Today, he still employees 10 people, mainly engineers in Portland, 30 contractors in different states, and more than 100 people in Shenzhen, Ningbo, and Beijing. He also employs contractors in Vietnam, India, Australia, and Singapore. About 70 percent are engineering positions because of customer quality needs. His clients come from the United States, Canada, Australia, Europe, the United Kingdom, Norway, and “all over the place,” as he puts it. Fifty percent of what his clients sell is for export markets. “People forget the jobs and social good generated by this activity.”

The 25 percent Trump-initiated tariffs on many goods imported from China hurt his business. “They were an immediate cost that hurt me, my clients, and raised prices for their customers. Those that can’t raise prices can’t make money anymore.”

Wang has looked at Mexico, Vietnam, and the United States to do customized manufacturing, but the US companies are only used if the client can pay many times the price of Chinese competitors. India has been considered, but he says the bureaucracy is stifling.

On the other hand, the Chinese government treats him like a local company in Shenzhen. “We got COVID-19 tax relief, same as domestic companies. Every two months the government gives out some money: $80,000 one month, $120,000 another month, for COVID-19 relief. We are considered a high-tech company and qualify for larger subsidies.”

Has he suffered from intellectual property theft? “With 22 years of history, I’ve had almost zero problems. We made a memory foam pillow some years ago. Someone else saw the product and copied it. The California company that held the patent filed a lawsuit and won in the court.”

For some clients, the finished product is made in the United States, not China. In every case, Wang has non-disclosure agreements with all contract manufacturers. This kind of mutually beneficial cooperation between US and Chinese companies in non-sensitive industries helps both companies, as well as their home countries, grow. And both sides would benefit from an elimination of the Trump-era tariffs as well. Another company in this series has also highlighted the value for the US economy of importing low-cost inputs, with the owner saying that many American jobs exist because of lower manufacturing cost options.

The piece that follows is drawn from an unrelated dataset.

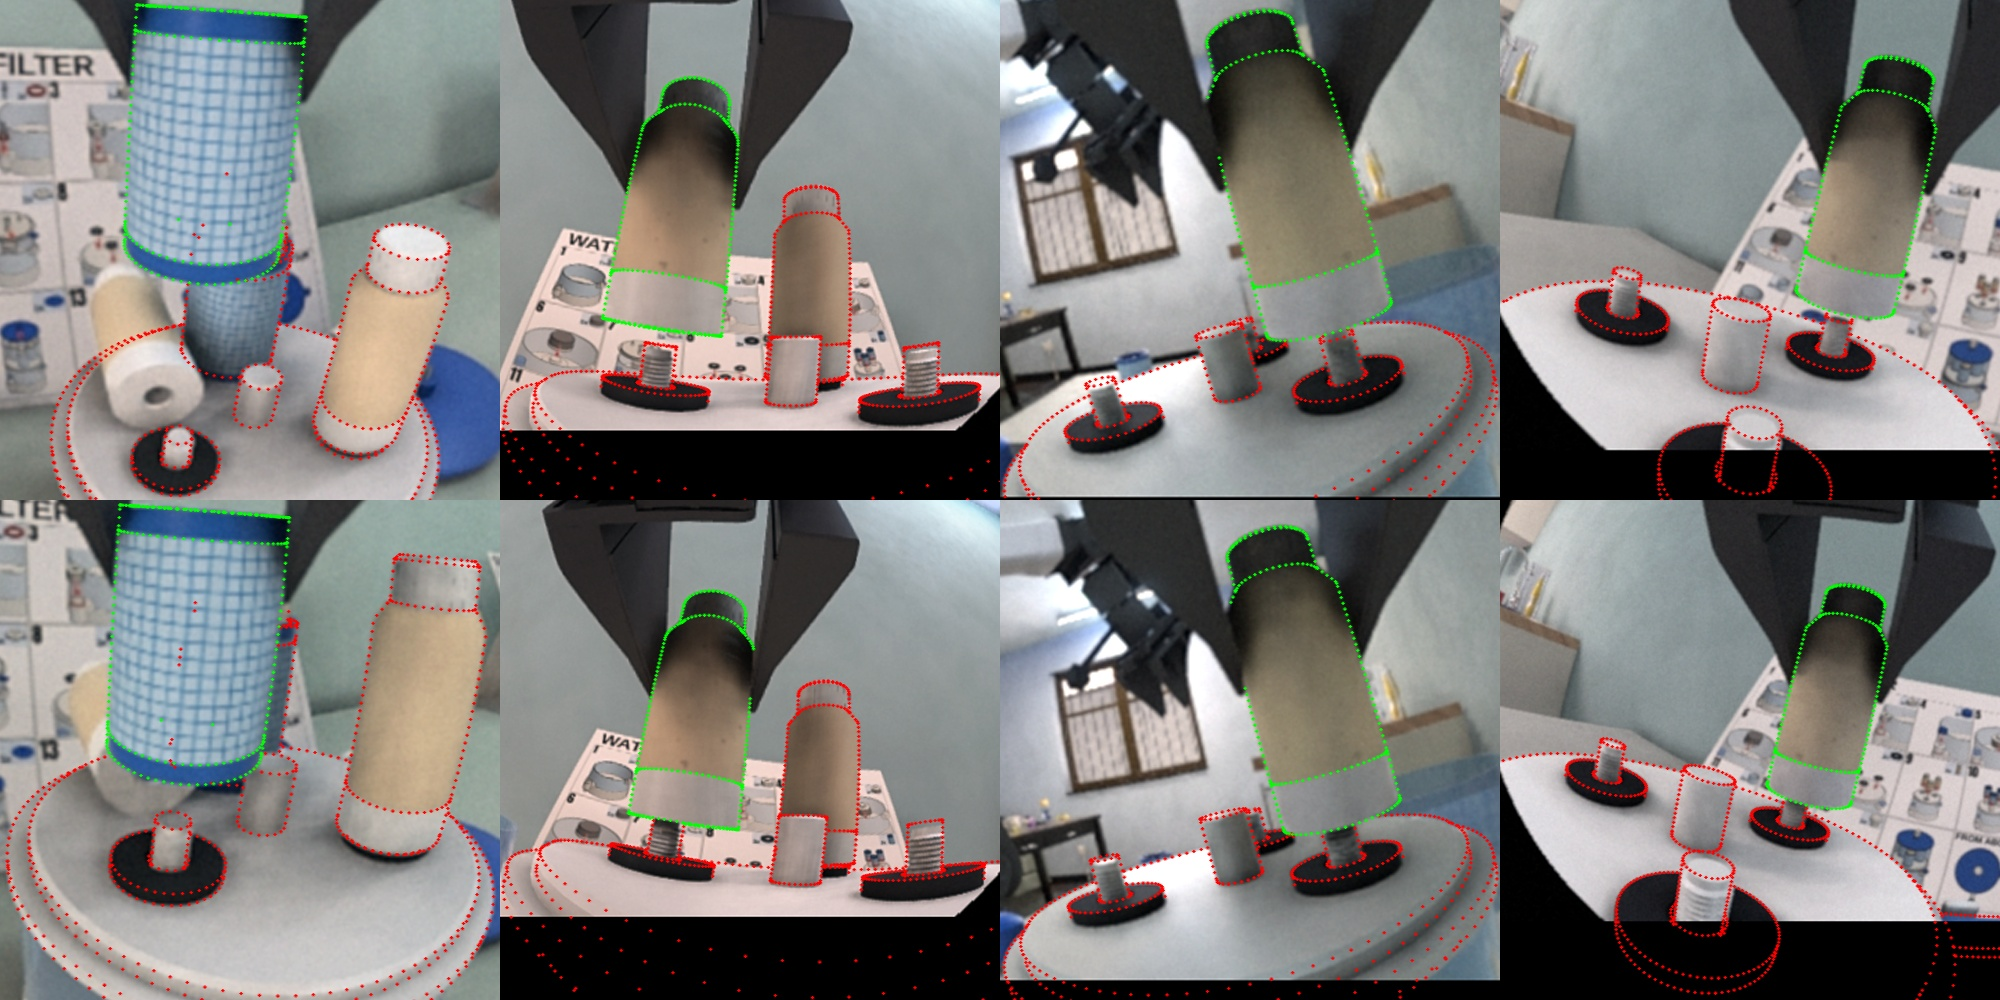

Wang said that businesses in China and the United States continue to cooperate in many useful ways. His company helped design head straps for hospital ventilators, which were sold to hospitals in Wuhan where the COVID-19 virus first appeared on a deadly scale.

Is Wang pessimistic about the future? “Down the road 20 years from now the world will be different and the Americans and Chinese will work well together. These are big countries, and the politicians are temporary.”

“If the Chinese work hard, their GDP will be perceived as a threat to America because of the population size. So now what do you do? Keep China poor? That is one problem that needs some really brilliant politicians to figure it out.”